Drugs aren’t the answers for your semester finals
December 8, 2013
Finals are coming up and essays are due and the energy reserves are a little low, so you pop a few pills just to perk you up enough to plow through to the end. It can’t hurt much, right?
The truth of the matter is it can and will hurt in the long run.
According to the Clinton Health Matters Initiative more people died of drug overdoses than died in car accidents in 2012, making prescription drug misuse the third leading cause of accidental death in the United States.
Statistics from CHMI show that every 19 minutes one person in the U.S. dies from a drug overdose, with prescription painkiller overdoses killing more than those involving heroin and cocaine combined.
It’s easy to think that taking a few pills won’t do anything in the long run because they can be prescribed by a doctor, therefore they must be safe.
The National Institute on Drug Abuse defines prescription drug abuse as “the intentional use of a medication without a prescription; in a way other than as prescribed; or for the experience or feeling it causes.”
All drugs are chemicals that are put into your body to alter something that is occurring within, and anything that alters such delicate systems has the potential to be fatal if overdone.
I’ve never overused prescription pills or taken pills prescribed to others, but in recent years I had an issue with overdependence and overuse of over-the-counter painkillers.
I would get a bit of a headache and pop a pill. Back hurt a bit from my slightly curved spine, I’d pop a pill. The bottle said to take no more than six in a day and I’d end up taking eight.
It got to a point where I was popping the pills almost out of habit rather than any necessity. I perceived that I needed them to ‘feel better’ in some way, even if I knew that in reality I shouldn’t be doing that.

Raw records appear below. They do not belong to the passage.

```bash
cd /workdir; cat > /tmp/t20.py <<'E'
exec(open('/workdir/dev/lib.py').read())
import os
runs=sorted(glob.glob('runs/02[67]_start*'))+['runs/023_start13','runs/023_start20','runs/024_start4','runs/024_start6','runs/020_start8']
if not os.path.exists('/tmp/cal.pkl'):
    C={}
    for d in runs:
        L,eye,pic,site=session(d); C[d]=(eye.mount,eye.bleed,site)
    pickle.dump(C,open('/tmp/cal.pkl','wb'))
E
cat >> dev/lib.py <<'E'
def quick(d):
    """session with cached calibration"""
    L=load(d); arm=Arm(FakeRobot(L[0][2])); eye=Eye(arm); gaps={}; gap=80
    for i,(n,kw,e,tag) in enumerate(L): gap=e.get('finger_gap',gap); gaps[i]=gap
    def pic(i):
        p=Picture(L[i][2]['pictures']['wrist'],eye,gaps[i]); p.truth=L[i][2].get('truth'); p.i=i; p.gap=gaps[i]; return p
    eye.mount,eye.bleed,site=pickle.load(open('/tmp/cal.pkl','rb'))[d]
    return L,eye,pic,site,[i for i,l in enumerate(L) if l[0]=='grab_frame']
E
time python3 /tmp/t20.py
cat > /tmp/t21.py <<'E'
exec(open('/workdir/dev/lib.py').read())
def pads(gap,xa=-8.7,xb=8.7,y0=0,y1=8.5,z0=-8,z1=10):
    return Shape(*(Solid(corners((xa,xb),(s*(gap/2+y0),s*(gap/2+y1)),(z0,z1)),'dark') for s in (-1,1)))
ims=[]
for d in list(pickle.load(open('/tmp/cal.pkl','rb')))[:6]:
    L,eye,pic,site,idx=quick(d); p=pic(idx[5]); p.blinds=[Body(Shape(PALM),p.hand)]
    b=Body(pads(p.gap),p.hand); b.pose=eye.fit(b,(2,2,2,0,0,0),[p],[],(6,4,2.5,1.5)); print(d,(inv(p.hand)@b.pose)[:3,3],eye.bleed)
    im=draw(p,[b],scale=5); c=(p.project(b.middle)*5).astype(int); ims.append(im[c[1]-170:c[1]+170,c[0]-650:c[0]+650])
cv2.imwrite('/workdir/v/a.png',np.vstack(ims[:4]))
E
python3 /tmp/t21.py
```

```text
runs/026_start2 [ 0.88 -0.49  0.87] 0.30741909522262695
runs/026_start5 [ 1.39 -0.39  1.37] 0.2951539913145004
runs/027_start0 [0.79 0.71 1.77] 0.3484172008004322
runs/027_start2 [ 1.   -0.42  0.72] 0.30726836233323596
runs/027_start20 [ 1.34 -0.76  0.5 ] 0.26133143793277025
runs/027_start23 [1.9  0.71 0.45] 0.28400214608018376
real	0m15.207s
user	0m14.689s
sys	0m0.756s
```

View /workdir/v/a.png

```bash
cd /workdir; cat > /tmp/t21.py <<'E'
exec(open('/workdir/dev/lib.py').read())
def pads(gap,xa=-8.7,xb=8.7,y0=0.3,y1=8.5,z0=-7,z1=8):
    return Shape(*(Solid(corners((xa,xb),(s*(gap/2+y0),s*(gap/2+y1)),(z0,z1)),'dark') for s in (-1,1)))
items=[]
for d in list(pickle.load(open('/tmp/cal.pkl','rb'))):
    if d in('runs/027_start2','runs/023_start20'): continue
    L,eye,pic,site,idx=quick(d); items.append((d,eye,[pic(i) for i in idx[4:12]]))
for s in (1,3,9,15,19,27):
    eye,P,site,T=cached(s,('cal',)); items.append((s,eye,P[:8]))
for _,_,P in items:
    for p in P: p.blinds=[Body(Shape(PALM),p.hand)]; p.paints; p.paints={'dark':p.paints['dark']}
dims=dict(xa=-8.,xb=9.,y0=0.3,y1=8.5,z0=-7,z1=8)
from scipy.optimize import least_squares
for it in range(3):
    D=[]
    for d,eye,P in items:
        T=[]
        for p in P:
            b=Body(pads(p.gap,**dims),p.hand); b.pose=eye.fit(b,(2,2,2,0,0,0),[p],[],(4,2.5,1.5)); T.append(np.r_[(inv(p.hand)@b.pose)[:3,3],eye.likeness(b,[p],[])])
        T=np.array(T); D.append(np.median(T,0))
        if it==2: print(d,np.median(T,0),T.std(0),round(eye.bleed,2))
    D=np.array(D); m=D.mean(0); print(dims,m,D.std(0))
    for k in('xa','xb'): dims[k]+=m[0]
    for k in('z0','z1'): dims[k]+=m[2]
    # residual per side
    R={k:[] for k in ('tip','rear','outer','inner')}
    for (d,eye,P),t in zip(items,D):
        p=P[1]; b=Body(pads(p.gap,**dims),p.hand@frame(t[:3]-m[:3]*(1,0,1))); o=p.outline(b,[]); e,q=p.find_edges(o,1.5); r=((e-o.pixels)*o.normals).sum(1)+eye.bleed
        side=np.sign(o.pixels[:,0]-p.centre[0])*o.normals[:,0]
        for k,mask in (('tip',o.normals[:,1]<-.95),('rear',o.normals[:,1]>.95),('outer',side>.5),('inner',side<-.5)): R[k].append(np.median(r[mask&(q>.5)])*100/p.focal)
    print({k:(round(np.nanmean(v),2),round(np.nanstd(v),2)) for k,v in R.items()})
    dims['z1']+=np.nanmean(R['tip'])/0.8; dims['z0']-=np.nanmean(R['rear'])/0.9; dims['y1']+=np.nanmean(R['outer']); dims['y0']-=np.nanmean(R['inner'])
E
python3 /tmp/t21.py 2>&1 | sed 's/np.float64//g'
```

Eventually my doctor told me I could not take the pills anymore because the levels of the drugs within them was high enough in my blood work that it was potentially dangerous if I continued on that path.
That was just from your generic store brand and name brand Acetaminophen Tylenol-like pain killers. Imagine what would happen if you started to do that with stuff like Vicodin or Percocet.
College students are affected in greater quantities than the rest of the population when it comes to the tragedy of prescription drug overuse. Between 1993 and 2005 the use of opioids such as Vicodin, Oxycontin and Percocet by college students increased by 343 percent and the use of stimulants like Ritalin or Adderall increased by 93 percent, according to CHMI.
When there is caution about pills it is not to get rid of them all together. There are reasons for all of those medicines and they help greatly when used with care and respect.
The bottom line is be careful with everything you put into your body. Damaging your long term health for a perceived short term gain isn’t worth it.